I really need to dig into the work of Aki Kurismaki, as I've only seen a small handful of his films, and they really are a joy. Fallen Leaves is consistently laugh-out-loud funny, but the humour is extremely small and dry - the biggest running joke in the film involves a character being mildly put out that some people think he's older than he is. Part of this approach comes from the fact that the film always starts with these well-defined characters, and then searches for the little moments that happen in real life that make us laugh. Even the one-scene characters get memorable and hilarious pieces of business - the security guard intensely staring, looking for signs of product theft, or the nurse who doesn't need her ex-husband's clothing anymore because she's changed the locks. These were funny, but real, moments that filled the cinema with laughter, from characters we never see again.

But the core of this film is this extremely sweet and affectionate relationship between Ansa and Holappa. The thing I found fascinating was the way the barriers to their relationship come in waves. As one resolves, another takes its place. I've seen movies which would take a situation like a lost phone number, and that would become the driver of the entire drama - here it's resolved after ten minutes. But then something else presents itself, and then something else again, and each of these could be the subject of a film, but instead these are just momentary issues that the characters are willing to work through. But that's the point of the film - in a lot of romantic comedies, the couple is perfect for each other, but there is just one problem that's preventing them from getting together. But that's not true in real life, where every relationship is a culmination of small coincidences, compromises, and acceptances. And some of these problems don't actually reach a resolution - Holappa's alcoholism, which caused him to drink into a near-unconscious stupor, isn't going to be cured after a few weeks - but there's a sense that, if one person is prepared to do whatever needs to be done to resolve the problem, the other is willing to step forward to provide whatever support is needed.

One thing I felt puzzled by was the fact that every time any character turns on the radio, there's always news about the Russian invasion of Ukraine, which people usually turn off very quickly. And it happens a lot. It's so prominent that I ultimately felt I needed to do some research after the film, just to figure out what it meant. This led me to the discovery that Finland shares a border with Russia (my geography is very bad), and that there was even a point where Finland was part of Russia. It feels as though Russia is this big aggressor neighbour, about whom there is some lingering fear that they might turn their eyes to Finland next.

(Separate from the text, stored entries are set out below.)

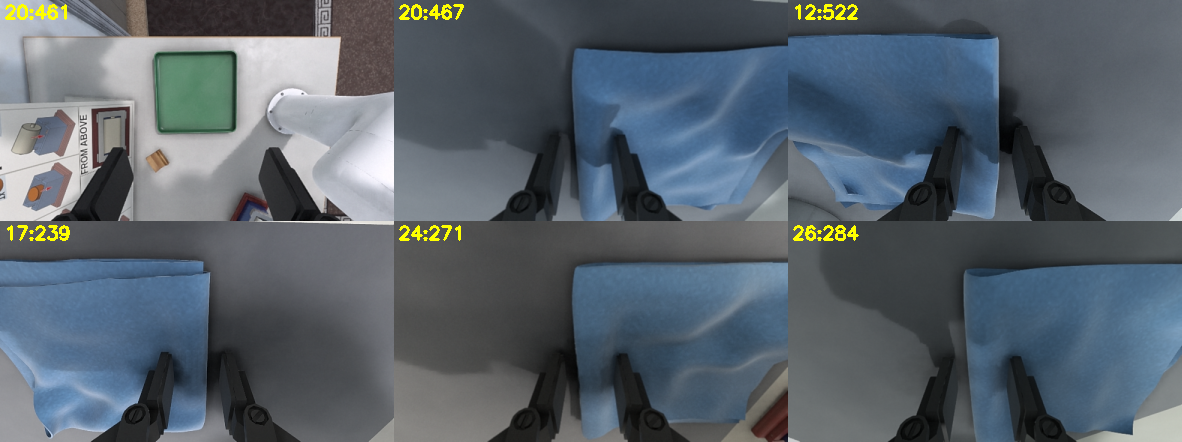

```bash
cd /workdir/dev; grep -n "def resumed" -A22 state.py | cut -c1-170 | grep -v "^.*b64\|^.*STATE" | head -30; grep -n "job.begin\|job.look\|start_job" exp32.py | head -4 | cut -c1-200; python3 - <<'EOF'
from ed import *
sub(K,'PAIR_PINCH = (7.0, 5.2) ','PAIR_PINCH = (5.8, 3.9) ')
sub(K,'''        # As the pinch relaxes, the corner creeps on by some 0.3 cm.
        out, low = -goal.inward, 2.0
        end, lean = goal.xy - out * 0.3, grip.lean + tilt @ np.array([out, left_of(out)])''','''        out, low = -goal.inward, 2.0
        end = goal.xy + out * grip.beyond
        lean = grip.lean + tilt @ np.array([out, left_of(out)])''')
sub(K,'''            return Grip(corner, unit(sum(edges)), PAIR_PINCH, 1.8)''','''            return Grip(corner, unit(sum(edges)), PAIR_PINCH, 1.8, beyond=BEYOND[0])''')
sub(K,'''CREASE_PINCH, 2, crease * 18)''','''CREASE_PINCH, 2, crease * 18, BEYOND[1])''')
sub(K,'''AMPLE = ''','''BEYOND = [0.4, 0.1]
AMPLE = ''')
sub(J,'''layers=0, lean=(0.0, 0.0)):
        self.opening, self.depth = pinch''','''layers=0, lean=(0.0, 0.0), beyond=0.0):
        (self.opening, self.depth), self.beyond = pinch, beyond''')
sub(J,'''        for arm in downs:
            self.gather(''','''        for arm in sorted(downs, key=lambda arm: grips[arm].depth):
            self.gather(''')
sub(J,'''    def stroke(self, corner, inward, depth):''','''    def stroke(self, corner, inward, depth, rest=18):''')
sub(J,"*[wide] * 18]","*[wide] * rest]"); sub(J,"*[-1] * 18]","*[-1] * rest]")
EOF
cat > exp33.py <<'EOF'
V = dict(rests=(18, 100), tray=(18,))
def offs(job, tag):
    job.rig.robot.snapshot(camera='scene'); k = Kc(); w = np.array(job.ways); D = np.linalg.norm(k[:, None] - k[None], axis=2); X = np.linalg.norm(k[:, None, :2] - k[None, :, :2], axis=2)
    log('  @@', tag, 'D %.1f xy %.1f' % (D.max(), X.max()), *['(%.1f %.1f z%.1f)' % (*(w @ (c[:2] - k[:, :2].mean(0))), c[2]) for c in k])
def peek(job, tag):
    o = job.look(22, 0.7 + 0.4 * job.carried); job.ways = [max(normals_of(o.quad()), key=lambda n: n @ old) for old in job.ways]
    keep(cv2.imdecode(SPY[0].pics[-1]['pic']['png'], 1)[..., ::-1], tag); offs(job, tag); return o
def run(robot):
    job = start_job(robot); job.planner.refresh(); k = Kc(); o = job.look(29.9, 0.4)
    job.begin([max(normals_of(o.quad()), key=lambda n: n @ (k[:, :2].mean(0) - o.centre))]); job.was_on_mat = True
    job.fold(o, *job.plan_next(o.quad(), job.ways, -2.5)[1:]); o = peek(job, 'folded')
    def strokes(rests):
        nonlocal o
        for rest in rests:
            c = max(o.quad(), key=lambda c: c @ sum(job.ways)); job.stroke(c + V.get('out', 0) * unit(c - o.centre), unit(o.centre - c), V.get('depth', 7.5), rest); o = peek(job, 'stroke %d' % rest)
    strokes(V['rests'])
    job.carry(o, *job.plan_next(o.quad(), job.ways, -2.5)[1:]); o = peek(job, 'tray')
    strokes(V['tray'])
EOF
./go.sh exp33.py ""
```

And this seems to leads to an attitude of quiet resignation. Whatever Russia chooses to do, Russia will choose to do. There's no point in feeling anxious about it, it's just important to enjoy whatever time we have in-the-moment, and to improve your lot in life while you can. And this Que Sera, Sera attitude seems to feed into everything everyone does in the film. You lose your job, no big deal, find a new one. You're not happy that people see you as older than you are, then take steps to improve the way you're living. 

This was the perfect way to bring the festival to a close. It's an utterly joyous film, sweet but not saccharine, funny but truthful. It's wonderful.